Driven and torn by conflicting emotions of love and hate and a determination to stop Arthur Dorsett no matter the cost and consequences, he gripped the handlebars till his knuckles gleamed white under the light from a quarter-moon as he forged through the cataract from Broadmoor’s wake.

For most of the afternoon the wind blew steadily out of the northeast. A brisk wind, but not enough to raise more than an occasional whitecap on the swells that topped out at one meter. The wind brought with it a driving rain that fell in sheets, cutting visibility to less than five kilometers and striking the water as if its surface was churned by millions of thrashing herring. To most sailors it was miserable weather. But to British seamen like Captain Ian Briscoe, who spent their early years walking the decks of ships plowing through the damp of the North Sea, this was like old home week.

Unlike his junior officers, who remained out of the gusting spray and stayed dry, Briscoe stood on the bridge wing of his ship as if recharging the blood in his veins, staring out over the bow as if expecting to see a ghost ship that didn’t appear on radar. He noted that the mercury was holding steady and the temperature was several degrees above freezing. He felt no discomfort in his oilskins except that caused by the occasional drops of water that snaked their way through the strands of his precisely cut red beard and trickled down his neck.

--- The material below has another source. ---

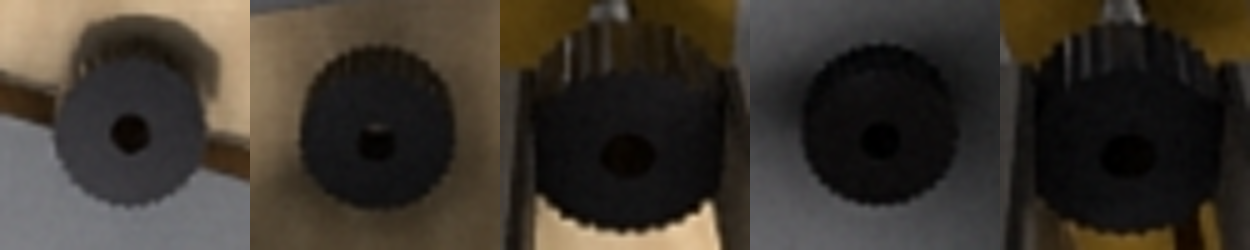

After a two-week layover in Vancouver, where she participated in a series of naval exercises with ships of the Canadian Navy, Briscoe’s command, the Type 42 destroyer HMS Bridlington, was en route home to England via Hong Kong, a stopover for any British naval ship that was sailing across the Pacific. Although the ninety-nine-year lease had run out and the British Crown Colony was returned to China in 1997, it became a matter of pride to occasionally show the Cross of Saint George and to remind the new owners of who were the founders of the financial Mecca of Asia.

The door to the wheelhouse opened, and the second officer, Lieutenant Samuel Angus, leaned out. “If you can spare a few moments from defying the elements, sir, could you please step inside?”

“Why don’t you come out, my boy?” Briscoe roared over the wind. Soft. That’s the trouble with you young people. “You don’t appreciate foul weather.”

“Please, Captain,” Angus pleaded. “We have an approaching aircraft on radar.”

Briscoe walked across the bridge wing and stepped into the wheelhouse. “I see nothing unusual in that. You might say it’s routine. We’ve had dozens of aircraft fly over the ship.”

“A helicopter, sir? Over twenty-five hundred kilometers from the American mainland and no military vessels between here and Hawaii.”

“The bloody fool must be lost,” Briscoe growled. “Signal the pilot and ask if he requires a position fix.”

“I took the liberty of contacting him, sir,” replied Angus. “He speaks only Russian.”

“Who do we have who can understand him?”